La parola riflettere proviene dal lontano latino “reflectěre3che vuol dire: “Ripiegare, volgere indietro4, se facessimo una breve ricerca su internet del termine “riflettere” è andassimo sulla Treccani, vediamo come il termine assume diversi significati in diversi ambiti, ma quello più inerente al fine di capire cosa vuol dire riflettere e quello relativo all’ambito linguistico. Nell’ambito linguistico la parola si connota all’interno della mente umana, come quel processo cognitivo che permette di “rivolgere la mente su un oggetto del pensiero quindi, considerare con attenzione, ripesando e meditando5. Da questa definizione emerge un’idea di riflessività molto complessa, infatti ciascun individuo è costantemente sottoposto, più o meno consciamente, nella vita quotidiana a momenti di riflessione.
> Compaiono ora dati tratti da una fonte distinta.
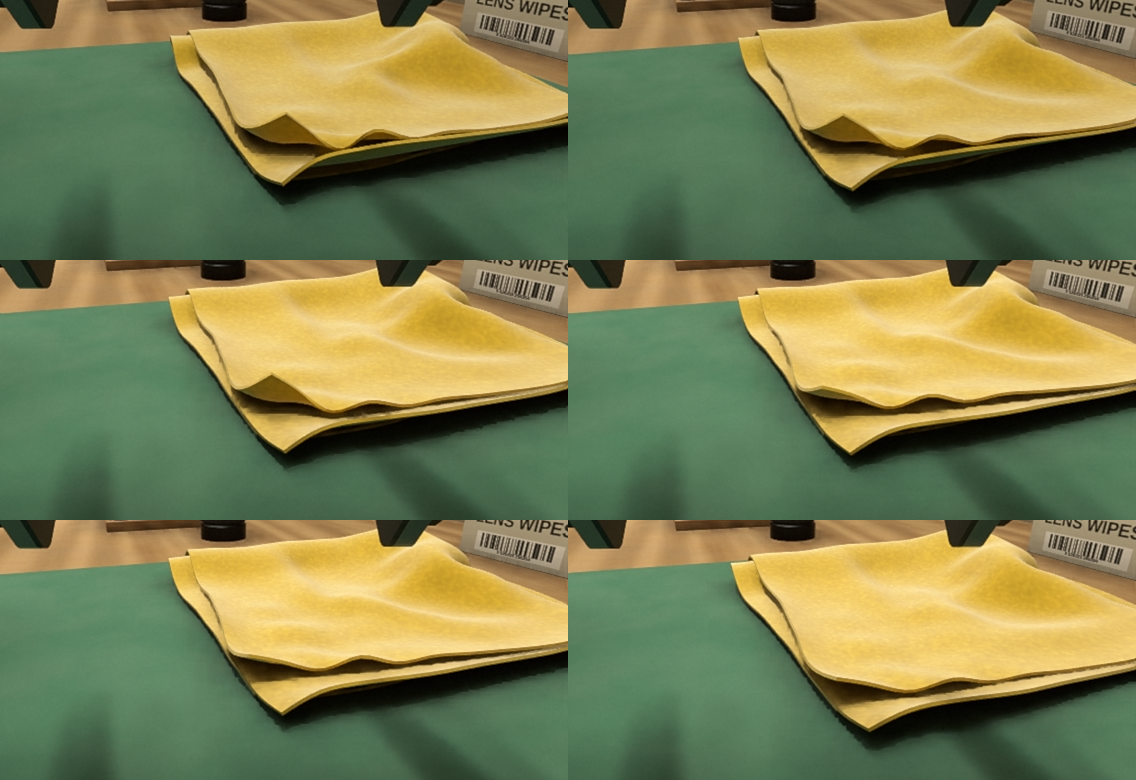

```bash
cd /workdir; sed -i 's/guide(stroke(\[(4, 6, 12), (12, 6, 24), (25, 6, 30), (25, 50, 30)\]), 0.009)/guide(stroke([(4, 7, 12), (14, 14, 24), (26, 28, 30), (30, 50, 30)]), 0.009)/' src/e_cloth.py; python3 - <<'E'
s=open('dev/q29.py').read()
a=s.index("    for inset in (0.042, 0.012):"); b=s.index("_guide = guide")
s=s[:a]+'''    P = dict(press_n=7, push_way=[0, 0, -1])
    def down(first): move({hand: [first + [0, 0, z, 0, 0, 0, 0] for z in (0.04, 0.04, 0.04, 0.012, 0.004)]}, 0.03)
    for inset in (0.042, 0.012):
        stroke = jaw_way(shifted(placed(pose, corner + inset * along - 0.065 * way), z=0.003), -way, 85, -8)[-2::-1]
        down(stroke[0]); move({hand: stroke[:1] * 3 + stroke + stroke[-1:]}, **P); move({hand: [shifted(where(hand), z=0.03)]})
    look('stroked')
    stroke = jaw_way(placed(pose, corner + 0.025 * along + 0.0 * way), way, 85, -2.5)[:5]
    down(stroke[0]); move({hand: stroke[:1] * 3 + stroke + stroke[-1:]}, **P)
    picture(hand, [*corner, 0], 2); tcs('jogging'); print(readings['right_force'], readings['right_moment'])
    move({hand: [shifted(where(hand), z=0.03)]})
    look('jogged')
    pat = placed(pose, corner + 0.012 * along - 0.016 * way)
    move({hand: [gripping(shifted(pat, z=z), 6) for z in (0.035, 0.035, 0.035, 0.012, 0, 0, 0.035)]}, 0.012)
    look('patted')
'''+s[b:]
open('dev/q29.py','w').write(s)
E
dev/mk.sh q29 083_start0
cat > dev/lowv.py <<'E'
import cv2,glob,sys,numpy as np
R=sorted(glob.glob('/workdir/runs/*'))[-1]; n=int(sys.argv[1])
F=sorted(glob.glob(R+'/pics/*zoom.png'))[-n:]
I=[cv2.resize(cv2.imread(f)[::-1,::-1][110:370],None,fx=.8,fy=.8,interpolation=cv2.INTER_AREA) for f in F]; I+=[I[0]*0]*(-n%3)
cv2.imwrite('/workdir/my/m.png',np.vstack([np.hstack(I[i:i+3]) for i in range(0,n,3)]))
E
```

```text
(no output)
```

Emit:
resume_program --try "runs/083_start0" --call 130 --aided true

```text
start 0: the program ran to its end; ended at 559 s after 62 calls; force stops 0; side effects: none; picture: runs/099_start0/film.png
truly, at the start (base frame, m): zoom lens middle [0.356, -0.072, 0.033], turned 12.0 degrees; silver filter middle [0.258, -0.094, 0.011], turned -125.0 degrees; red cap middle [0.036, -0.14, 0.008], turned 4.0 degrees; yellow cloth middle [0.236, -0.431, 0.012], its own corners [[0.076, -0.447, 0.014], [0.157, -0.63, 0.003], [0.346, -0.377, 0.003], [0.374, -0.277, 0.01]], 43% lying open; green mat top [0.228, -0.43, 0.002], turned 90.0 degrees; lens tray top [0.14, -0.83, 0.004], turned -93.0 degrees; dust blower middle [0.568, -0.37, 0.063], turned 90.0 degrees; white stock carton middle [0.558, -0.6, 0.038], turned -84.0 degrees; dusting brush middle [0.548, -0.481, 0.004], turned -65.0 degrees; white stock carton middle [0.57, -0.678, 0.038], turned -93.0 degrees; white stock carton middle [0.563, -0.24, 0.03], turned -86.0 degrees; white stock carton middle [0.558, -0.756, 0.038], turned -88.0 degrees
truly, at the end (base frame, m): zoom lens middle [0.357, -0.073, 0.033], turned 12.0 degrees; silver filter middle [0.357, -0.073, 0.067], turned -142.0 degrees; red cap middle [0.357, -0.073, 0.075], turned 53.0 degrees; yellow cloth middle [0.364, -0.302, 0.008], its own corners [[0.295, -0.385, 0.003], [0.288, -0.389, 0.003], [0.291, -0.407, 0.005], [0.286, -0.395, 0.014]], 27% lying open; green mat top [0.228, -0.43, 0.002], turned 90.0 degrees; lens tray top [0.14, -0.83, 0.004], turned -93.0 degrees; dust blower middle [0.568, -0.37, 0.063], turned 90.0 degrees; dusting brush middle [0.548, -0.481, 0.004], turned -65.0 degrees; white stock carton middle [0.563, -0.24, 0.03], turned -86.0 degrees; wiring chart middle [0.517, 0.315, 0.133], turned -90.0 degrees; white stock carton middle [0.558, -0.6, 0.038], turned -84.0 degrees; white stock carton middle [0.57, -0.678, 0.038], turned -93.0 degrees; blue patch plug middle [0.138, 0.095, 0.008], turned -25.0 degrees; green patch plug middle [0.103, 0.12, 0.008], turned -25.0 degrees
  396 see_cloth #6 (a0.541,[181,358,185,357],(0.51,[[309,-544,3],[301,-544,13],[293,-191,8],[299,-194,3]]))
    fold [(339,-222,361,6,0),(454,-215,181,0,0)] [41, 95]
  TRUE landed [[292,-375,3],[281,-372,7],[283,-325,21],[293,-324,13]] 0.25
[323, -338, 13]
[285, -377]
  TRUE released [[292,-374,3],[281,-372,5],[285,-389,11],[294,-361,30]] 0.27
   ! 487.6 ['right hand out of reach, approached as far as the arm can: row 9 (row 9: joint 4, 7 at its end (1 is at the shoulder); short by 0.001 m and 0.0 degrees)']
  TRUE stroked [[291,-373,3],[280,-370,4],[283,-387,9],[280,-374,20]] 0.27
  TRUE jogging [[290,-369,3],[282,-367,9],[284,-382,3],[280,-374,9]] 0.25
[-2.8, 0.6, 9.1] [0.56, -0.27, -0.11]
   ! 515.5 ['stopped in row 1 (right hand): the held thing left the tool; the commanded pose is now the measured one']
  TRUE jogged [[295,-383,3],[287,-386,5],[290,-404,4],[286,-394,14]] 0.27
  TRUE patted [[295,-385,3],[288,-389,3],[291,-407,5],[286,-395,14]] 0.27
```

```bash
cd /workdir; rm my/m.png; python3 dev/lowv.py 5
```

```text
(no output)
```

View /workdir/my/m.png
La riflessività la si utilizza in ogni momento del giorno; pensiamo solo quando decidiamo cosa fare il sabato sera con gli amici, oppure quando dobbiamo decidere cosa mangiare a pranzo infine quando dobbiamo comprare qualcosa. Tutte queste attività mentali innescano nell’ individuo processi riflessivi da compiere e da valutare. Come si evince i processi riflessivi rispecchiano l’attività cognitiva in cui una persona pondera, valuta e analizza le proprie esperienze, pensieri e emozioni. Ponderare, valutare e analizzare attivano nella persona la consapevolezza critica di sé e della realtà che li circonda.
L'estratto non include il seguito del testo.